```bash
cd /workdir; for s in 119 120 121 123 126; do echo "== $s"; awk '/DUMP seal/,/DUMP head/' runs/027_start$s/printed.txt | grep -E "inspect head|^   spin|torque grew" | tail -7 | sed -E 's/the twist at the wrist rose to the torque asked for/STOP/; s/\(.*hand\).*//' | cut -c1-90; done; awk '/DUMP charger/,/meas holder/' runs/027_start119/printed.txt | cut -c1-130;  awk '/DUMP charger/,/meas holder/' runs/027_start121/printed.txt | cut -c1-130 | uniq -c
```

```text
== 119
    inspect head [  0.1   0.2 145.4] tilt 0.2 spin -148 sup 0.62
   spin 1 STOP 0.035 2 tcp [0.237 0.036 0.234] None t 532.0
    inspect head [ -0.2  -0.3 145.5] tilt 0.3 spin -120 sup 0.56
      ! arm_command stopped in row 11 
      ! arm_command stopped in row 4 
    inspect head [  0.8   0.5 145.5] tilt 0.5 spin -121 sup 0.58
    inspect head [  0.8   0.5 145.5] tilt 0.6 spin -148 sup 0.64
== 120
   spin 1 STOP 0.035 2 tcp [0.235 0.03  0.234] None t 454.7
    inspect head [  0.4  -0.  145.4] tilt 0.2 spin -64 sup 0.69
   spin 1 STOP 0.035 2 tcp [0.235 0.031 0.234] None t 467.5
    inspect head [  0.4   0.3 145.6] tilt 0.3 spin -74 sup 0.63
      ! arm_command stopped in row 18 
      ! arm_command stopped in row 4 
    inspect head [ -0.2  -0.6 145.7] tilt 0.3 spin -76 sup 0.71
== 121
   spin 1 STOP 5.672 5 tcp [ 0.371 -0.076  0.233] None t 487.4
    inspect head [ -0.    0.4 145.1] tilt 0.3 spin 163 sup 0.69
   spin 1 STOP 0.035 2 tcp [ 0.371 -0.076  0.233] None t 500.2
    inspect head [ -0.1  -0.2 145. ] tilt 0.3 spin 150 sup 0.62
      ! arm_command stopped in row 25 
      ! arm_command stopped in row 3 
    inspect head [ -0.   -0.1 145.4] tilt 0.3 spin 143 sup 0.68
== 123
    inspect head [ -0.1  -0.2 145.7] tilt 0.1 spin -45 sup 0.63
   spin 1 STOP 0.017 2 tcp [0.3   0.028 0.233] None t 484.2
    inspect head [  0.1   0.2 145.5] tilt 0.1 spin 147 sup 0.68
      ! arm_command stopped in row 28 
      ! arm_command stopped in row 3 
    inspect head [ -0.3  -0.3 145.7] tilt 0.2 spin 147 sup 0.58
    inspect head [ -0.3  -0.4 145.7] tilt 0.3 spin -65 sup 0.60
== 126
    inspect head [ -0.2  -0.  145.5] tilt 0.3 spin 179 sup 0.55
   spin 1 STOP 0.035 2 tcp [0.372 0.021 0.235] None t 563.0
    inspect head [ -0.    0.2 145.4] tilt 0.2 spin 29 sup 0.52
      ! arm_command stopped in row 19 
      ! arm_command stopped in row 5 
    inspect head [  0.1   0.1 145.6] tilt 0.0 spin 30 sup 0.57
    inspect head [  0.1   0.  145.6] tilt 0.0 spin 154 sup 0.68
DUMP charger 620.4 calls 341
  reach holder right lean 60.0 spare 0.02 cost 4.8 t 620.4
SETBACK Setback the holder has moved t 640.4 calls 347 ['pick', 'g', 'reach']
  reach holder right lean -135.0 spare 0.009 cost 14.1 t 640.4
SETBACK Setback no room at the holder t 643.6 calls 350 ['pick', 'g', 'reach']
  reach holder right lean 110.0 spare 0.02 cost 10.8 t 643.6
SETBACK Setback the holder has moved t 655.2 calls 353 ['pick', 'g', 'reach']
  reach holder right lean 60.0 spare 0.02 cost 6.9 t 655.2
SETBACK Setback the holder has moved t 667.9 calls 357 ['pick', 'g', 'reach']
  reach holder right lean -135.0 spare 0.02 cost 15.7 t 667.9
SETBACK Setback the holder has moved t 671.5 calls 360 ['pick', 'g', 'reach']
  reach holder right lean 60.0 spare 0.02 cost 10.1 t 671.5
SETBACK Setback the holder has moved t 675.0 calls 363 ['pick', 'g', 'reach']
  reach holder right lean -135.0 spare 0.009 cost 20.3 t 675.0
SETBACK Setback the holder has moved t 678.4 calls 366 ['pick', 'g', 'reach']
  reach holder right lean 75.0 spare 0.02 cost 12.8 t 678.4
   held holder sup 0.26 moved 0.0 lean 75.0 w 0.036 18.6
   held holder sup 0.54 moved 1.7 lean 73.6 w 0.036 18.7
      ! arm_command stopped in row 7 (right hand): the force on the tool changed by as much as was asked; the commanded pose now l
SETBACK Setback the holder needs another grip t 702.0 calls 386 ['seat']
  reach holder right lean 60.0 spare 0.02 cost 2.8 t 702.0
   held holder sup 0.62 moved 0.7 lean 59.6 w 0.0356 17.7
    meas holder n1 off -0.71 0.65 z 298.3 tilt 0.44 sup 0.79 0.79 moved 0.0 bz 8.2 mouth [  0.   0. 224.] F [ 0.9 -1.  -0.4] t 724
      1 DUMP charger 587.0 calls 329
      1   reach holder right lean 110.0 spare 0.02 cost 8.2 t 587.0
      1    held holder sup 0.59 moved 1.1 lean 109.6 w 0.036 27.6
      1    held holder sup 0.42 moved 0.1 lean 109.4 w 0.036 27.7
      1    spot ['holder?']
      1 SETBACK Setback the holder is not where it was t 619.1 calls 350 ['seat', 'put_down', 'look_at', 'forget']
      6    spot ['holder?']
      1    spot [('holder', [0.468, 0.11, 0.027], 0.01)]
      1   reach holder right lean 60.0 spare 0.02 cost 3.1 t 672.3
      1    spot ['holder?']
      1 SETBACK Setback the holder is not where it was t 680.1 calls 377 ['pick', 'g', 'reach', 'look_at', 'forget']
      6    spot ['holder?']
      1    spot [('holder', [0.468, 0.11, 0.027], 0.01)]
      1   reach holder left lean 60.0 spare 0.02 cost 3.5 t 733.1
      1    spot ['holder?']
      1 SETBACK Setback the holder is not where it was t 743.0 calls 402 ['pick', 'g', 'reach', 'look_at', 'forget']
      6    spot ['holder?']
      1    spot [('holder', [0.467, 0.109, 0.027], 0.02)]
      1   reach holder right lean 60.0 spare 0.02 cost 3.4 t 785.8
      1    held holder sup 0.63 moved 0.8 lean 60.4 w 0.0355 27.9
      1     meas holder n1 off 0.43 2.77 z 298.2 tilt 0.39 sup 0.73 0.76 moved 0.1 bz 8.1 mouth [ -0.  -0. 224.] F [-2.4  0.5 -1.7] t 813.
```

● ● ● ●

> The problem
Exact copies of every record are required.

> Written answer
```bash
cd /workdir; for s in 119 120 121 123 126; do echo "== $s"; awk '/DUMP seal/,/DUMP head/' runs/027_start$s/printed.txt | grep -E "inspect head|^   spin|torque grew" | tail -7 | sed -E 's/the twist at the wrist rose to the torque asked for/STOP/; s/\(.*hand\).*//' | cut -c1-90; done; awk '/DUMP charger/,/meas holder/' runs/027_start119/printed.txt | cut -c1-130;  awk '/DUMP charger/,/meas holder/' runs/027_start121/printed.txt | cut -c1-130 | uniq -c
```

```text
== 119
    inspect head [  0.1   0.2 145.4] tilt 0.2 spin -148 sup 0.62
   spin 1 STOP 0.035 2 tcp [0.237 0.036 0.234] None t 532.0
    inspect head [ -0.2  -0.3 145.5] tilt 0.3 spin -120 sup 0.56
      ! arm_command stopped in row 11 
      ! arm_command stopped in row 4 
    inspect head [  0.8   0.5 145.5] tilt 0.5 spin -121 sup 0.58
    inspect head [  0.8   0.5 145.5] tilt 0.6 spin -148 sup 0.64
== 120
   spin 1 STOP 0.035 2 tcp [0.235 0.03  0.234] None t 454.7
    inspect head [  0.4  -0.  145.4] tilt 0.2 spin -64 sup 0.69
   spin 1 STOP 0.035 2 tcp [0.235 0.031 0.234] None t 467.5
    inspect head [  0.4   0.3 145.6] tilt 0.3 spin -74 sup 0.63
      ! arm_command stopped in row 18 
      ! arm_command stopped in row 4 
    inspect head [ -0.2  -0.6 145.7] tilt 0.3 spin -76 sup 0.71
== 121
   spin 1 STOP 5.672 5 tcp [ 0.371 -0.076  0.233] None t 487.4
    inspect head [ -0.    0.4 145.1] tilt 0.3 spin 163 sup 0.69
   spin 1 STOP 0.035 2 tcp [ 0.371 -0.076  0.233] None t 500.2
    inspect head [ -0.1  -0.2 145. ] tilt 0.3 spin 150 sup 0.62
      ! arm_command stopped in row 25 
      ! arm_command stopped in row 3 
    inspect head [ -0.   -0.1 145.4] tilt 0.3 spin 143 sup 0.68
== 123
    inspect head [ -0.1  -0.2 145.7] tilt 0.1 spin -45 sup 0.63
   spin 1 STOP 0.017 2 tcp [0.3   0.028 0.233] None t 484.2
    inspect head [  0.1   0.2 145.5] tilt 0.1 spin 147 sup 0.68
      ! arm_command stopped in row 28 
      ! arm_command stopped in row 3 
    inspect head [ -0.3  -0.3 145.7] tilt 0.2 spin 147 sup 0.58
    inspect head [ -0.3  -0.4 145.7] tilt 0.3 spin -65 sup 0.60
== 126
    inspect head [ -0.2  -0.  145.5] tilt 0.3 spin 179 sup 0.55
   spin 1 STOP 0.035 2 tcp [0.372 0.021 0.235] None t 563.0
    inspect head [ -0.    0.2 145.4] tilt 0.2 spin 29 sup 0.52
      ! arm_command stopped in row 19 
      ! arm_command stopped in row 5 
    inspect head [  0.1   0.1 145.6] tilt 0.0 spin 30 sup 0.57
    inspect head [  0.1   0.  145.6] tilt 0.0 spin 154 sup 0.68
DUMP charger 620.4 calls 341
  reach holder right lean 60.0 spare 0.02 cost 4.8 t 620.4
SETBACK Setback the holder has moved t 640.4 calls 347 ['pick', 'g', 'reach']
  reach holder right lean -135.0 spare 0.009 cost 14.1 t 640.4
SETBACK Setback no room at the holder t 643.6 calls 350 ['pick', 'g', 'reach']
  reach holder right lean 110.0 spare 0.02 cost 10.8 t 643.6
SETBACK Setback the holder has moved t 655.2 calls 353 ['pick', 'g', 'reach']
  reach holder right lean 60.0 spare 0.02 cost 6.9 t 655.2
SETBACK Setback the holder has moved t 667.9 calls 357 ['pick', 'g', 'reach']
  reach holder right lean -135.0 spare 0.02 cost 15.7 t 667.9
SETBACK Setback the holder has moved t 671.5 calls 360 ['pick', 'g', 'reach']
  reach holder right lean 60.0 spare 0.02 cost 10.1 t 671.5
SETBACK Setback the holder has moved t 675.0 calls 363 ['pick', 'g', 'reach']
  reach holder right lean -135.0 spare 0.009 cost 20.3 t 675.0
SETBACK Setback the holder has moved t 678.4 calls 366 ['pick', 'g', 'reach']
  reach holder right lean 75.0 spare 0.02 cost 12.8 t 678.4
   held holder sup 0.26 moved 0.0 lean 75.0 w 0.036 18.6
   held holder sup 0.54 moved 1.7 lean 73.6 w 0.036 18.7
      ! arm_command stopped in row 7 (right hand): the force on the tool changed by as much as was asked; the commanded pose now l
SETBACK Setback the holder needs another grip t 702.0 calls 386 ['seat']
  reach holder right lean 60.0 spare 0.02 cost 2.8 t 702.0
   held holder sup 0.62 moved 0.7 lean 59.6 w 0.0356 17.7
    meas holder n1 off -0.71 0.65 z 298.3 tilt 0.44 sup 0.79 0.79 moved 0.0 bz 8.2 mouth [  0.   0. 224.] F [ 0.9 -1.  -0.4] t 724
      1 DUMP charger 587.0 calls 329
      1   reach holder right lean 110.0 spare 0.02 cost 8.2 t 587.0
      1    held holder sup 0.59 moved 1.1 lean 109.6 w 0.036 27.6
      1    held holder sup 0.42 moved 0.1 lean 109.4 w 0.036 27.7
      1    spot ['holder?']
      1 SETBACK Setback the holder is not where it was t 619.1 calls 350 ['seat', 'put_down', 'look_at', 'forget']
      6    spot ['holder?']
      1    spot [('holder', [0.468, 0.11, 0.027], 0.01)]
      1   reach holder right lean 60.0 spare 0.02 cost 3.1 t 672.3
      1    spot ['holder?']
      1 SETBACK Setback the holder is not where it was t 680.1 calls 377 ['pick', 'g', 'reach', 'look_at', 'forget']
      6    spot ['holder?']
      1    spot [('holder', [0.468, 0.11, 0.027], 0.01)]
      1   reach holder left lean 60.0 spare 0.02 cost 3.5 t 733.1
      1    spot ['holder?']
      1 SETBACK Setback the holder is not where it was t 743.0 calls 402 ['pick', 'g', 'reach', 'look_at', 'forget']
      6    spot ['holder?']
      1    spot [('holder', [0.467, 0.109, 0.027], 0.02)]
      1   reach holder right lean 60.0 spare 0.02 cost 3.4 t 785.8
      1    held holder sup 0.63 moved 0.8 lean 60.4 w 0.0355 27.9
      1     meas holder n1 off 0.43 2.77 z 298.2 tilt 0.39 sup 0.73 0.76 moved 0.1 bz 8.1 mouth [ -0.  -0. 224.] F [-2.4  0.5 -1.7] t 813.
```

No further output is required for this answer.